E allora Vincenzo, come hai fatto a scoprire questo documento, fra l’altro scritto in spagnolo, spesso difficilmente traducibile?
“Ormai da diversi anni sto cercando di ricostruire l’albero genealogico della mia famiglia che ha ampie diramazioni nel cagliaritano e comprende in particolare le famiglie Sanna, Collu, Usai, Mostallino, Mattana, Falqui, Farci, Olives, Zanda, Mandas, Roger, ecc., a incominciare dagli inizi del ‘600 fino ai giorni nostri. Lavoro faticoso ma gratificante visti i risultati ottenuti consultando innumerevoli faldoni dell’archivio della Curia Arcivescovile e dell’Archivio di Stato di Cagliari”.

Un lavoro prezioso ma che richiede una memoria eccezionale. Non è certamente facile ricostruire tutti i collegamenti familiari attraverso i secoli.
Beh, effettivamente ho una buona memoria e sono in grado di ricostruire dettagliatamente tutti i collegamenti e gli intrecci delle diverse famiglie nei secoli”

Allora veniamo al dunque, di cosa tratta il documento da te rinvenuto?
Consultando il fondo notarile Baldassarre Mereu n. 1386, atti notori legati – dal foglio 507 al foglio 510 – del 26 febbraio 1714, ho scoperto un atto che parlava della transazione fra le sorelle Maria Monserrata e Antonia Frachi e i rispettivi mariti Salvador Trunqueddu e Sisini Puxeddu (a quei tempi le donne dovevano obbligatoriamente essere assistite dal marito e, se vedove, da un procuratore). Si badi bene che il cognome Trunqueddu è spesso associato al cognome Olives o/e Alivesi e Frachi ai cognomi Fracci/ Farci o Falchi/ Falqui. Maria Monserrata cedette una casetta alla sorella Antonia ottenendo in cambio di un appezzamento di terreno. Il terreno, assieme ad un altro di sua proprietà, erano destinati ad essere venduti per pagare i debiti contratti durante la prigionia del marito Salvador Trunqueddu e del figlio. Ecco che spunta il luogo di detenzione dei familiari, ovvero il carcere di san Saturno in Cagliari. Secondo me le carceri furono costruite fra il 1669 e il 1714 nelle aree liberate dalla demolizione dei bracci nord e sud della basilica. Fra l’altro il materiale demolito fu utilizzato per ristrutturare la cattedrale di Cagliari. E sicuramente le demolizioni continuarono, perché, da un ritratto di Cagliari eseguito qualche tempo dopo l’assedio francese del 1793, la basilica risulta priva di opere murarie esterne e appare esclusivamente la struttura centrale. Questo presumibilmente può spiegare perché non ne sono state rinvenute tracce delle prigioni”.
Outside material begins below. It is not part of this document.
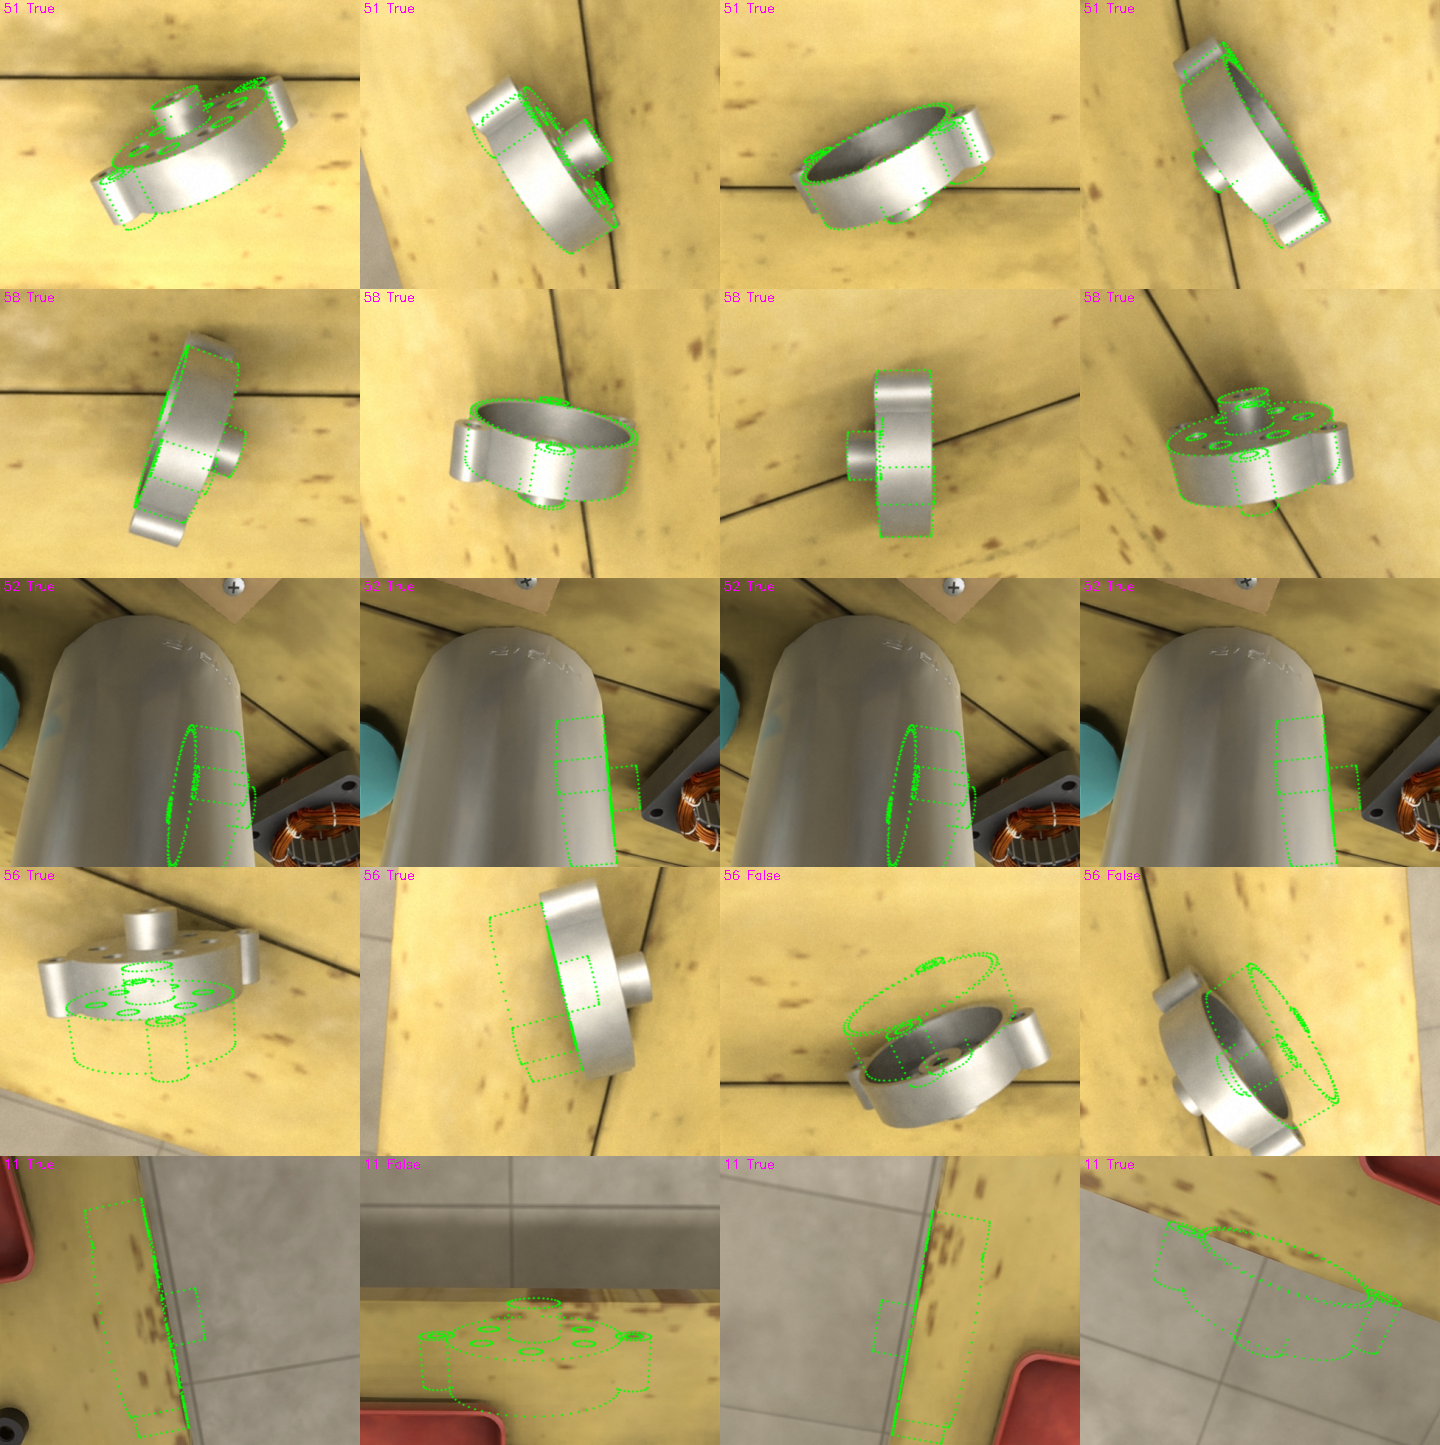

Notizie interessantiVincenzo, ma non è proprio nel 1714 che la basilica di san Saturnino fu dedicata ai santi Cosma e Damiano?
Precisamente. La concessione alla corporazione dei medici e speziali (=farmacisti) fu fatta nel 1714 ma in data successiva all’atto da me rinvenuto. Infatti l’atto che riporta la prigione di san Saturno risale al 26 febbraio, mentre l’intitolazione ai santi Cosma e Damiano risale al 13 novembre 1714. Per inciso, la corporazione si estinse nel 1928. Ricordo che la basilica di san Saturnino divenne monumento storico nel 1939. A seguito del bombardamento del 1943 subì notevoli danni, fu restaurata da Raffaello Delogu fra il 1949 e il 1952, e fu riconsacrata al culto il 28 ottobre 2004 in occasione del 17° centenario del martirio del santo”.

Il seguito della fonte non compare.